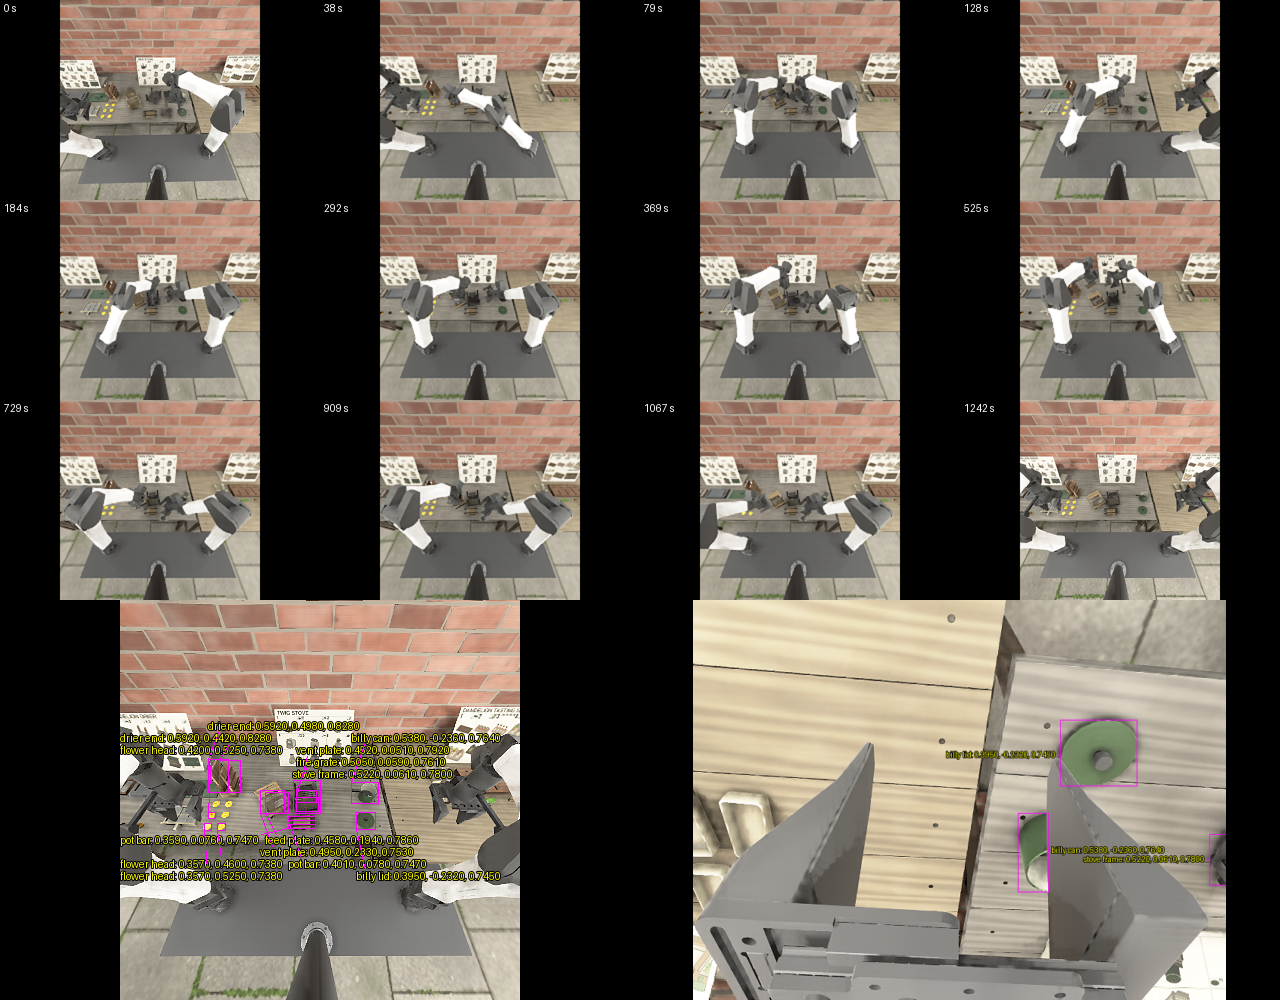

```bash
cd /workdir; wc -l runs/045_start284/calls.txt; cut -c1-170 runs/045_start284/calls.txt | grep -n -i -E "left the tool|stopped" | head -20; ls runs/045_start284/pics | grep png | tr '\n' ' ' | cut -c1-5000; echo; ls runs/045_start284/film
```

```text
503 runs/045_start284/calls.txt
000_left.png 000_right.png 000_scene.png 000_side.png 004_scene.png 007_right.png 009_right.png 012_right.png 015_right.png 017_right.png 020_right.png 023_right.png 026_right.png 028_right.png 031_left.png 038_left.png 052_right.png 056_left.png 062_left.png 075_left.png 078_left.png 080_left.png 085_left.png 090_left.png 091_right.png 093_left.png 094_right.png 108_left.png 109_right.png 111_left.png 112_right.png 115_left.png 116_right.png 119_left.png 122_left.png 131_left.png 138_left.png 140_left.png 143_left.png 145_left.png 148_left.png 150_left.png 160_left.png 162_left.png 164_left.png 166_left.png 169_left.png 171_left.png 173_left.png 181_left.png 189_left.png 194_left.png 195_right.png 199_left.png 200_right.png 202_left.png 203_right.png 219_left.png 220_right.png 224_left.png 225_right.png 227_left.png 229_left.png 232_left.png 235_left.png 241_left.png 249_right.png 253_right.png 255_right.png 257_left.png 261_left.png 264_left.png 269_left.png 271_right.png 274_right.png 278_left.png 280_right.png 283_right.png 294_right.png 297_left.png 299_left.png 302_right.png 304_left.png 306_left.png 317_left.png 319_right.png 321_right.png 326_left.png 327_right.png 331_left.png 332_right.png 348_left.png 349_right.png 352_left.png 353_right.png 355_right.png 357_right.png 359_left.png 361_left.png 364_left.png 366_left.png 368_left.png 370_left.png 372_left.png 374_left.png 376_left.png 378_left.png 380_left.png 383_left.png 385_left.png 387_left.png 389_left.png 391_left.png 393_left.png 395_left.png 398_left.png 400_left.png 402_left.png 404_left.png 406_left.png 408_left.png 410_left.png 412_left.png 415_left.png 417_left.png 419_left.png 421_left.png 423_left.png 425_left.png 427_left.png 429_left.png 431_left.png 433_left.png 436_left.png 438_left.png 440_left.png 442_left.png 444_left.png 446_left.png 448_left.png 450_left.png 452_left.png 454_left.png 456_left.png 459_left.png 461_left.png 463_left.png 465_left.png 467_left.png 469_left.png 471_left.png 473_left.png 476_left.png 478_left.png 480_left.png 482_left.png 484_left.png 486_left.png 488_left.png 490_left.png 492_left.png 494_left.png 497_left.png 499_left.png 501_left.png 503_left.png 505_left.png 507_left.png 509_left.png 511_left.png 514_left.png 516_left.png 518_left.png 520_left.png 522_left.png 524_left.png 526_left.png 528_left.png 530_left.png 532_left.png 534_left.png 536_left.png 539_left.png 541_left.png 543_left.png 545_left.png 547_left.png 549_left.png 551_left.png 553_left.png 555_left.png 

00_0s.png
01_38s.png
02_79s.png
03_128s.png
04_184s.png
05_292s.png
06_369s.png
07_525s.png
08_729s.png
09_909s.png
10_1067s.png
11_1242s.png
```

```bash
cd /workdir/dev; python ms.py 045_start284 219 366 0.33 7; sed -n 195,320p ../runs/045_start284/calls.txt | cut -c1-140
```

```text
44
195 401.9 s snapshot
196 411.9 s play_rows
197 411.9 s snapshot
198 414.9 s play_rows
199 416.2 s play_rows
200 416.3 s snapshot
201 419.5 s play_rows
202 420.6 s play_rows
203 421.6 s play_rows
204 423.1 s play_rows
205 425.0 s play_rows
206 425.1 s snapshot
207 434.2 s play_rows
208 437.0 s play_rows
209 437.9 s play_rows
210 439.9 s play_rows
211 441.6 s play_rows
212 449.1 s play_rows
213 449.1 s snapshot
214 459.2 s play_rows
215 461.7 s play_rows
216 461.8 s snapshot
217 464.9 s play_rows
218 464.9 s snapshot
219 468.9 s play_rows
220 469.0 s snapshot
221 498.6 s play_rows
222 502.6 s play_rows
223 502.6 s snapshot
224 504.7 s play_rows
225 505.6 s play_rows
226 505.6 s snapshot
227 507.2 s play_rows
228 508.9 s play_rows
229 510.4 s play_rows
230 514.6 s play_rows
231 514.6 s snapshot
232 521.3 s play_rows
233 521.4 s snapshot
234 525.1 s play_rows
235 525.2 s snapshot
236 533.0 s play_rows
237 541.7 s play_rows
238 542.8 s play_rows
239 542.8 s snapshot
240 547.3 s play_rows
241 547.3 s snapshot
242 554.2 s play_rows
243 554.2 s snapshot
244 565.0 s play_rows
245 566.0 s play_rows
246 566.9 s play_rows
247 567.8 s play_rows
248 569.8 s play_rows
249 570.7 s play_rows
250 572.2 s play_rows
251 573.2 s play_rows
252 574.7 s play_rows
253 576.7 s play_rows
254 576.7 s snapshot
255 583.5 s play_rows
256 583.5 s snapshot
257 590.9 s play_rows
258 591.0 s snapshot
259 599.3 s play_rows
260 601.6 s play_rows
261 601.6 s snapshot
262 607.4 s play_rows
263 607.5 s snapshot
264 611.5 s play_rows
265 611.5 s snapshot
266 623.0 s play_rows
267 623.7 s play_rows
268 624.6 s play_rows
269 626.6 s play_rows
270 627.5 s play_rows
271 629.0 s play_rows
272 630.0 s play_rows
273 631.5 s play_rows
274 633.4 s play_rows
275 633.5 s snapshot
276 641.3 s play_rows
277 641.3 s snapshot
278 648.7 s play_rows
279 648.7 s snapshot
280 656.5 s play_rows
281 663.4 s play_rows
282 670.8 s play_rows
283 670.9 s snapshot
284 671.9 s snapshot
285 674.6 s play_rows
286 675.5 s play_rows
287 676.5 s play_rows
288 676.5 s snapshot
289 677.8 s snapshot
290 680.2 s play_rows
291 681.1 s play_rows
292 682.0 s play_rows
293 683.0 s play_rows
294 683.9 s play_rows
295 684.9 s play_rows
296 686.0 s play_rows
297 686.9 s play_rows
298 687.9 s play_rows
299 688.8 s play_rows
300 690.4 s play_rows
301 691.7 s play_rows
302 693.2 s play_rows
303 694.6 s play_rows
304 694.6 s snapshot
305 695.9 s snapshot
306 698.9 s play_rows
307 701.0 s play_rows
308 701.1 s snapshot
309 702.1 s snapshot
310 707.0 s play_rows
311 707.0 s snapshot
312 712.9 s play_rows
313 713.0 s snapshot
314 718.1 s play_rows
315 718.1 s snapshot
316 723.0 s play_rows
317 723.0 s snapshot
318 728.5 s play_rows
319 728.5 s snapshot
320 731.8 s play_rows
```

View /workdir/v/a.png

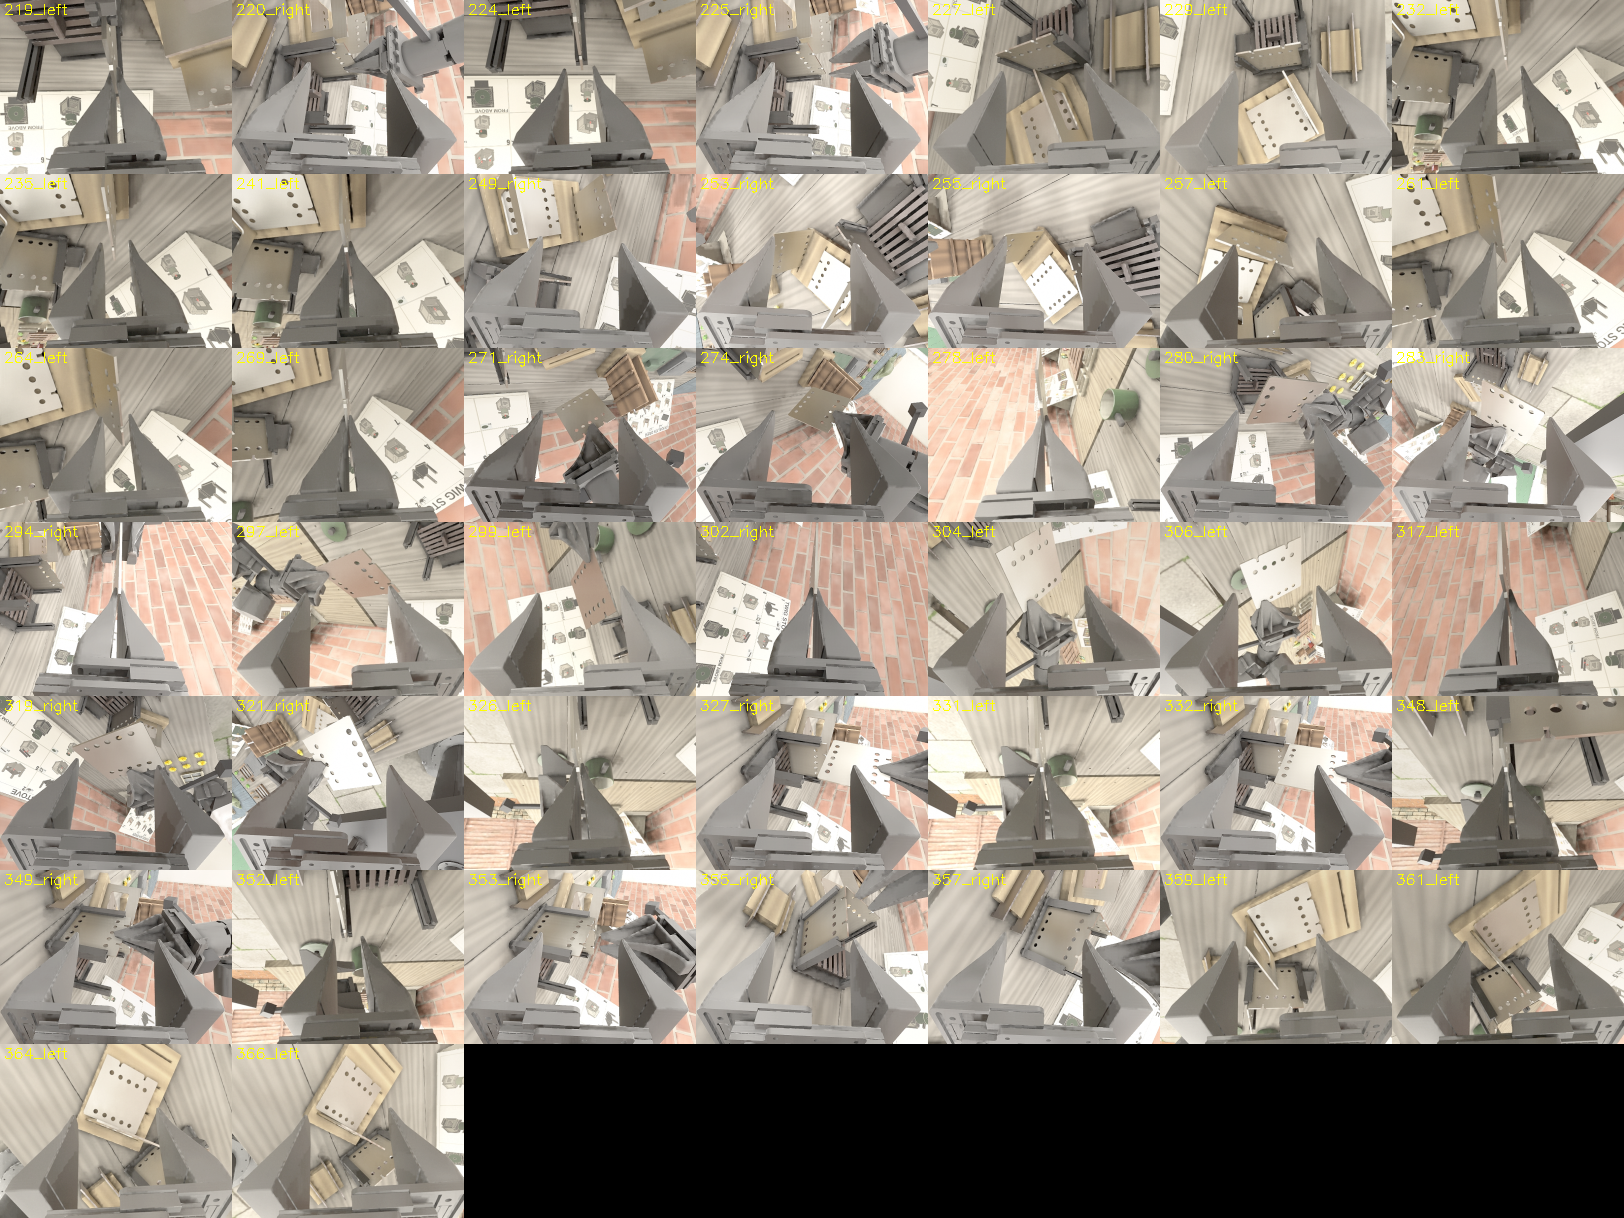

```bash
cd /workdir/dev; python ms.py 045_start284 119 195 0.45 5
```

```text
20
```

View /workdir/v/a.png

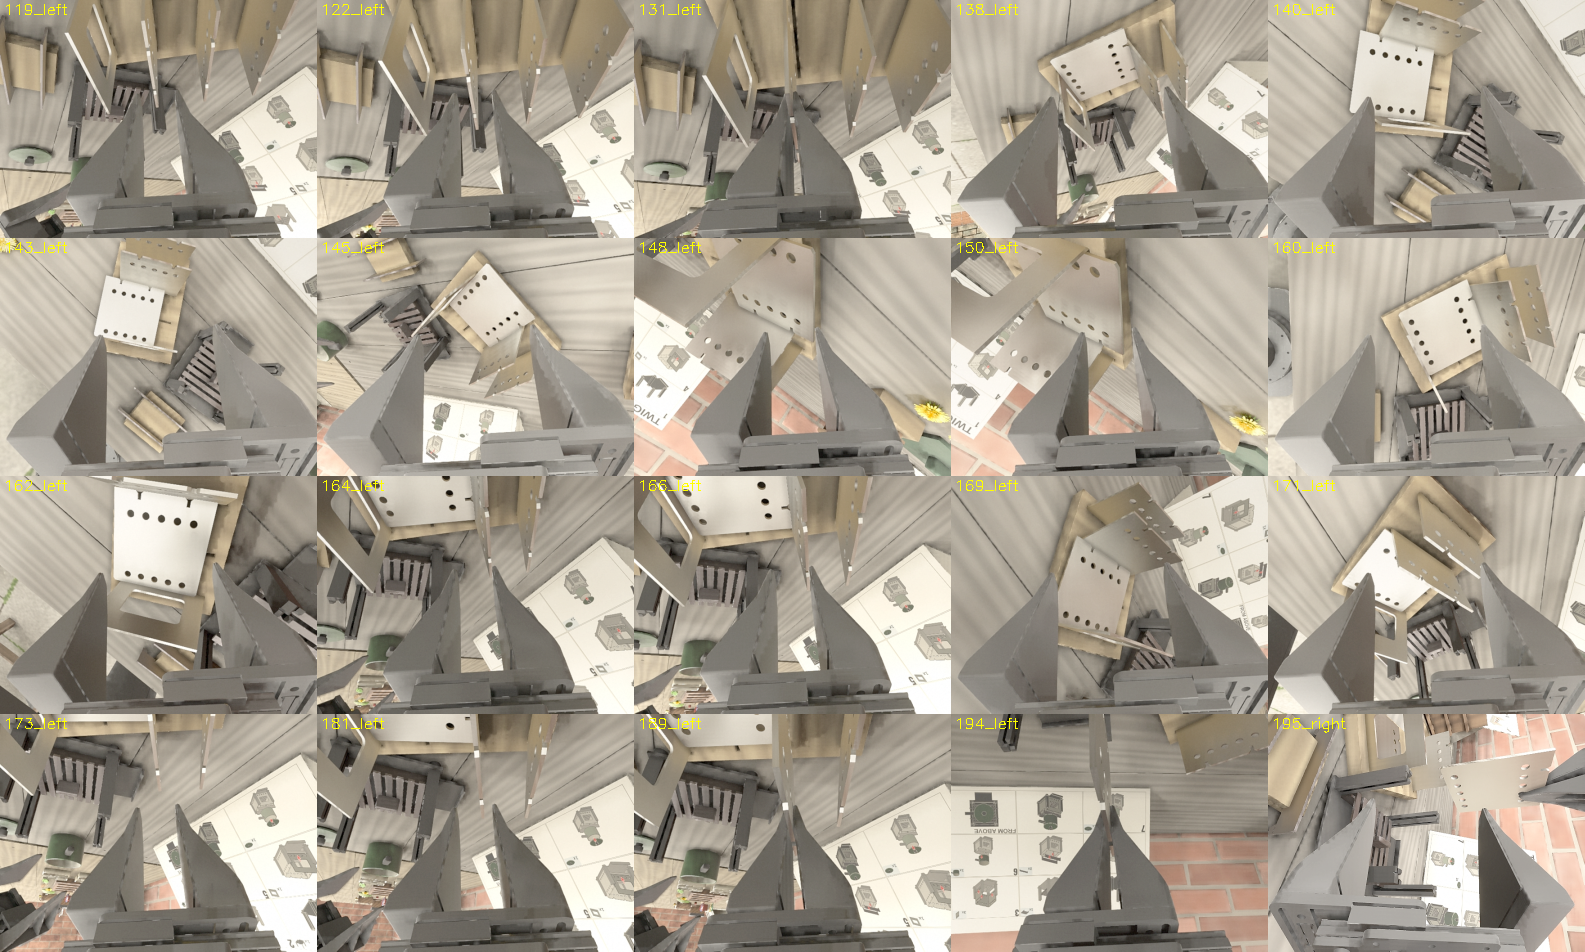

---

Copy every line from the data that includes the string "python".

cd /workdir/dev; python ms.py 045_start284 219 366 0.33 7; sed -n 195,320p ../runs/045_start284/calls.txt | cut -c1-140
cd /workdir/dev; python ms.py 045_start284 119 195 0.45 5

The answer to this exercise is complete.